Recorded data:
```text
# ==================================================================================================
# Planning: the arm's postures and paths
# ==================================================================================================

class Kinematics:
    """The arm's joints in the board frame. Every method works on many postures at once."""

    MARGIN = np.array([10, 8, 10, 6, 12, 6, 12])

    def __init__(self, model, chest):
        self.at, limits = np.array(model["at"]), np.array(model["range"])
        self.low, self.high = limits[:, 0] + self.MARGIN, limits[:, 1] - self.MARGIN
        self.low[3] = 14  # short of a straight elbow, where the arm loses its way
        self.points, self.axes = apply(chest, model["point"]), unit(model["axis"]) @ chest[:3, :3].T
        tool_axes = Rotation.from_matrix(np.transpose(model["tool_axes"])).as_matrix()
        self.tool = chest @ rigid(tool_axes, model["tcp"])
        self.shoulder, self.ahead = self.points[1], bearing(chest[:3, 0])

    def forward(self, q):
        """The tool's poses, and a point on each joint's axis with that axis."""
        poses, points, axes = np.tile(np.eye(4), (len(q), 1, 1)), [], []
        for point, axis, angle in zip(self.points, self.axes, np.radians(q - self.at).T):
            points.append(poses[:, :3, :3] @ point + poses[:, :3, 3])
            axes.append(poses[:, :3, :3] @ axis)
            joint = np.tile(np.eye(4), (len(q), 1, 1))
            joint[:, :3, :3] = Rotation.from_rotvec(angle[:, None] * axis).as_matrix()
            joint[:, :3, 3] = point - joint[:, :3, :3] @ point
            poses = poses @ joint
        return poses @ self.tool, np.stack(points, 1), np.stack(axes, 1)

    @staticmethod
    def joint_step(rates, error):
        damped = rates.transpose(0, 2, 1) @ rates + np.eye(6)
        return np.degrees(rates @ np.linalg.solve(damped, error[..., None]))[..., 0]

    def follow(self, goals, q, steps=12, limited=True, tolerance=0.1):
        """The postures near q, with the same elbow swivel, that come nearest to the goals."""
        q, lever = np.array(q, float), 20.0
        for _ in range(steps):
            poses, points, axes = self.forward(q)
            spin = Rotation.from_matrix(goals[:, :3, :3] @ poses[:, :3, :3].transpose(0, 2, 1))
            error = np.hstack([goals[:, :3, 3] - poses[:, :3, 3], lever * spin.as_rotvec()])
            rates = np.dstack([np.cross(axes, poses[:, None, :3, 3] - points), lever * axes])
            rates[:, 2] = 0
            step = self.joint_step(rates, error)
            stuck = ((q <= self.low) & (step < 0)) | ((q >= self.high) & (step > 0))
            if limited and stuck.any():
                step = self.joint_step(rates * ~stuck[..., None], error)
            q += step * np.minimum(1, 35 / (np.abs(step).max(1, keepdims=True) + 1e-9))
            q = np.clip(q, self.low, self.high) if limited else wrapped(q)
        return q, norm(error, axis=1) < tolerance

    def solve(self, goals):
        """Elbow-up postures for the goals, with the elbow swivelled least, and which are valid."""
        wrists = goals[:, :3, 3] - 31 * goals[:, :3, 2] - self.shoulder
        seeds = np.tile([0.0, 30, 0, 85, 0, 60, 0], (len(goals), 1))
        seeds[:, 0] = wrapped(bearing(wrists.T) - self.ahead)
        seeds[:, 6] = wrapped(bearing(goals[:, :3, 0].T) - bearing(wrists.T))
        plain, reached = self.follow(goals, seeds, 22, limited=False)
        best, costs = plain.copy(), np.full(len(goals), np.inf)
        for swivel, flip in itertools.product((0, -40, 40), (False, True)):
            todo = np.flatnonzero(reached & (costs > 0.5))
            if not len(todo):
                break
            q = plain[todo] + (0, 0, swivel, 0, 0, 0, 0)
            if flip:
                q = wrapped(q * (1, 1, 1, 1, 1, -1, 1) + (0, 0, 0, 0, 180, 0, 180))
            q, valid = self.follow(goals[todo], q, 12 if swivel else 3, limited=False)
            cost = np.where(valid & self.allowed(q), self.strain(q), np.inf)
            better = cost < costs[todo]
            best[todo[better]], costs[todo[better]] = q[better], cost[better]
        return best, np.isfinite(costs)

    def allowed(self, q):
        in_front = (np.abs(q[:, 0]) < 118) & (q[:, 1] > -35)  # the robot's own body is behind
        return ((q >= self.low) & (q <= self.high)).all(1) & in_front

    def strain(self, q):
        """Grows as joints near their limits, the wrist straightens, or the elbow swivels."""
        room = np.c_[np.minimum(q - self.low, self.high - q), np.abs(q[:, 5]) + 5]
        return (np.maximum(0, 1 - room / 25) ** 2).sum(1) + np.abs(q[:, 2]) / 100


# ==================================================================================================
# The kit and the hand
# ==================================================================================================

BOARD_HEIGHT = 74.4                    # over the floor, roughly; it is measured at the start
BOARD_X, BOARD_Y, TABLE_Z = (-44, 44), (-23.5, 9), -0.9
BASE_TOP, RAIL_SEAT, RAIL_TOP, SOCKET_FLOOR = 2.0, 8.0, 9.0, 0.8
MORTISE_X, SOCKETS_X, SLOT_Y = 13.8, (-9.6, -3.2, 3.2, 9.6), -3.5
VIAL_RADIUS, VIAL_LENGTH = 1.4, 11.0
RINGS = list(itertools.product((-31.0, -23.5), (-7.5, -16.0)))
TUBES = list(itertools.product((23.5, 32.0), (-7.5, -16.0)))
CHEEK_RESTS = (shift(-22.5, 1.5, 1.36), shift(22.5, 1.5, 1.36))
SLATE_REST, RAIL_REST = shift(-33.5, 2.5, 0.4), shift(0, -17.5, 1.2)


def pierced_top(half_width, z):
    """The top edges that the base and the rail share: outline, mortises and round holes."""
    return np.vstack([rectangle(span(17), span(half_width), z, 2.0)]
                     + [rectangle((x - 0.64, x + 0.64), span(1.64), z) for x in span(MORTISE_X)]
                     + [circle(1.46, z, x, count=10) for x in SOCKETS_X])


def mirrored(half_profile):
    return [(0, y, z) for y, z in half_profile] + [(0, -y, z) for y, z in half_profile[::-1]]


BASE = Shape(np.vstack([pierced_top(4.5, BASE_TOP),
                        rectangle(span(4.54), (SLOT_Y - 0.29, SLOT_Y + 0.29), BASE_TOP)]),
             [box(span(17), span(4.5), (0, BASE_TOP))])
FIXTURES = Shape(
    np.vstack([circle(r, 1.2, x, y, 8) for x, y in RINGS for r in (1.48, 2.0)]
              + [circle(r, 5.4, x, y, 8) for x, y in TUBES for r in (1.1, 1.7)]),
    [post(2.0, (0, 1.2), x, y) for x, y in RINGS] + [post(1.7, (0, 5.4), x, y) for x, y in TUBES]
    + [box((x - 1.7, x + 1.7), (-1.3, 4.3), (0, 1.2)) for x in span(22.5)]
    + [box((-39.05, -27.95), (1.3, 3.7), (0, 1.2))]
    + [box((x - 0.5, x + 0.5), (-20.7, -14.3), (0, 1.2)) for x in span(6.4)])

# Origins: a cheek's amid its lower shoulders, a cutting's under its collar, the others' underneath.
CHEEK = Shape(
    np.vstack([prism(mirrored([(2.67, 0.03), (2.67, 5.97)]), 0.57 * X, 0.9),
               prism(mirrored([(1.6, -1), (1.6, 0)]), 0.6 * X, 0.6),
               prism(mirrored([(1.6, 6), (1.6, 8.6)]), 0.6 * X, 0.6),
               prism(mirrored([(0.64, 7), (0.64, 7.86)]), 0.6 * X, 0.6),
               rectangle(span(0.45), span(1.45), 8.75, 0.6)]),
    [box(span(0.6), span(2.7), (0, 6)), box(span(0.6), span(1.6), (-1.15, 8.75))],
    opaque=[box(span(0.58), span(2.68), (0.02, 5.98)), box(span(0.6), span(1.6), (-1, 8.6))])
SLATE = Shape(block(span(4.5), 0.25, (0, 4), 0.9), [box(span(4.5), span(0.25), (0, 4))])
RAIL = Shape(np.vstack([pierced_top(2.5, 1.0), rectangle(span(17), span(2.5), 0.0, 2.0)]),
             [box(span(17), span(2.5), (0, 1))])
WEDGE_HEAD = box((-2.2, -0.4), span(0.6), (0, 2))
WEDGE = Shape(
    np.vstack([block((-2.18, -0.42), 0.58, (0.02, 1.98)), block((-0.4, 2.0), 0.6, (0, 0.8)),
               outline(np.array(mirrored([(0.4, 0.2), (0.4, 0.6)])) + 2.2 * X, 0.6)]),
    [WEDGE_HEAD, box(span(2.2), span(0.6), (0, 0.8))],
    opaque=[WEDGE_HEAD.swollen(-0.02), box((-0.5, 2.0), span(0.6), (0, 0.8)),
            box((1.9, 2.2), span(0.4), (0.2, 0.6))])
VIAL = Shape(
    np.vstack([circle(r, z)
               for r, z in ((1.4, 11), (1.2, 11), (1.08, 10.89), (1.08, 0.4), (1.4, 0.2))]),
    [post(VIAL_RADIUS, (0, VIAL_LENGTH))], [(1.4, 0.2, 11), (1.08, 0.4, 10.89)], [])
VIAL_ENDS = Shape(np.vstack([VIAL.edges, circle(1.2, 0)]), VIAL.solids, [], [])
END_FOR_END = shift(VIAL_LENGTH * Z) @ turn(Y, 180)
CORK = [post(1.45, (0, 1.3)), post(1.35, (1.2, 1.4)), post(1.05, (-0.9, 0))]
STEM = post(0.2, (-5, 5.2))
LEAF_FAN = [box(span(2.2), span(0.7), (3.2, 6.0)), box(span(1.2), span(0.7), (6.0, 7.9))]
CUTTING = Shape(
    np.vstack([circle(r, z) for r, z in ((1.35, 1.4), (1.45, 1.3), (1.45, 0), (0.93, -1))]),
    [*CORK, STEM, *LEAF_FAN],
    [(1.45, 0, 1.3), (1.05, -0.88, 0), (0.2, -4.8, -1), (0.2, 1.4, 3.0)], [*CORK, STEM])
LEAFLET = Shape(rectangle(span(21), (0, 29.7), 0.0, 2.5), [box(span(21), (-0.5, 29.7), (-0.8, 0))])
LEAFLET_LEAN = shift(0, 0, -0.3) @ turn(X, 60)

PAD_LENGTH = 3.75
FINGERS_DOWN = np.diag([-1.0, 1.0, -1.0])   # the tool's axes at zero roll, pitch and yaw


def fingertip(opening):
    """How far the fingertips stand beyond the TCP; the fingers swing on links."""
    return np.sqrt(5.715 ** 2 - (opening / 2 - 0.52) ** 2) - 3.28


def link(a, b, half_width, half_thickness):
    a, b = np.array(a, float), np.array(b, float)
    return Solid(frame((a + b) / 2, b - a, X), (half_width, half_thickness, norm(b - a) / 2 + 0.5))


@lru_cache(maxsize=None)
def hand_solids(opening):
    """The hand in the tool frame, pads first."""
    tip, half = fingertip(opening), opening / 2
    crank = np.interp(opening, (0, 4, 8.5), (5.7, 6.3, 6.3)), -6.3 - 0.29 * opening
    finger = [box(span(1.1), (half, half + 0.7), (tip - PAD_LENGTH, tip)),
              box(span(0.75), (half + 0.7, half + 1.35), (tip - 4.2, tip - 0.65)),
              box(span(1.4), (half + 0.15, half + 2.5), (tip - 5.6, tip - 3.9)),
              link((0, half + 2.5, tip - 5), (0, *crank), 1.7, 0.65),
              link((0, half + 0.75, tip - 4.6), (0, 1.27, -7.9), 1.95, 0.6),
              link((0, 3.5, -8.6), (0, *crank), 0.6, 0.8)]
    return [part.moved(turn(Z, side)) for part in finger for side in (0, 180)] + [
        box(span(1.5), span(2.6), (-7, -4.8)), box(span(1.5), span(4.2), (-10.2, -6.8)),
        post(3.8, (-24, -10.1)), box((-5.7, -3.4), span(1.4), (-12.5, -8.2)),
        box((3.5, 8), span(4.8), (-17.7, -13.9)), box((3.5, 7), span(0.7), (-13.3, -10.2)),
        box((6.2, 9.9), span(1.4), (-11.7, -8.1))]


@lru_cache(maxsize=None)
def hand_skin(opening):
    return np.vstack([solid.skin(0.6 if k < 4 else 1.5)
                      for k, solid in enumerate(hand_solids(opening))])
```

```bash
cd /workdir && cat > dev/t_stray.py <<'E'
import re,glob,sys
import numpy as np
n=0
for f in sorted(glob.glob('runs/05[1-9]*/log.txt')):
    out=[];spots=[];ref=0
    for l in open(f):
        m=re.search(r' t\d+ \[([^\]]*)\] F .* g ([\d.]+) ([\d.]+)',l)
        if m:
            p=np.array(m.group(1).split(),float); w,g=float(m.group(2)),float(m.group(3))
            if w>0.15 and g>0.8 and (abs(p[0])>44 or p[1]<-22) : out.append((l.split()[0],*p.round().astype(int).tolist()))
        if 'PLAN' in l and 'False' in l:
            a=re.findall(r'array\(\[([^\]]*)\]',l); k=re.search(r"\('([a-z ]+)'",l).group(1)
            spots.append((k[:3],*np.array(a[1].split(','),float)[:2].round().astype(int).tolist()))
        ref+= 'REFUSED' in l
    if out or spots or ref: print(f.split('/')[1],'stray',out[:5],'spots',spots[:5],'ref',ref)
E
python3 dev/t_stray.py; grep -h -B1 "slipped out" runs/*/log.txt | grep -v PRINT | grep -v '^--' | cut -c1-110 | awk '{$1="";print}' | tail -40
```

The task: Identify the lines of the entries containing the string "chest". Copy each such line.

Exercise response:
    def __init__(self, model, chest):
        self.points, self.axes = apply(chest, model["point"]), unit(model["axis"]) @ chest[:3, :3].T
        self.tool = chest @ rigid(tool_axes, model["tcp"])
        self.shoulder, self.ahead = self.points[1], bearing(chest[:3, 0])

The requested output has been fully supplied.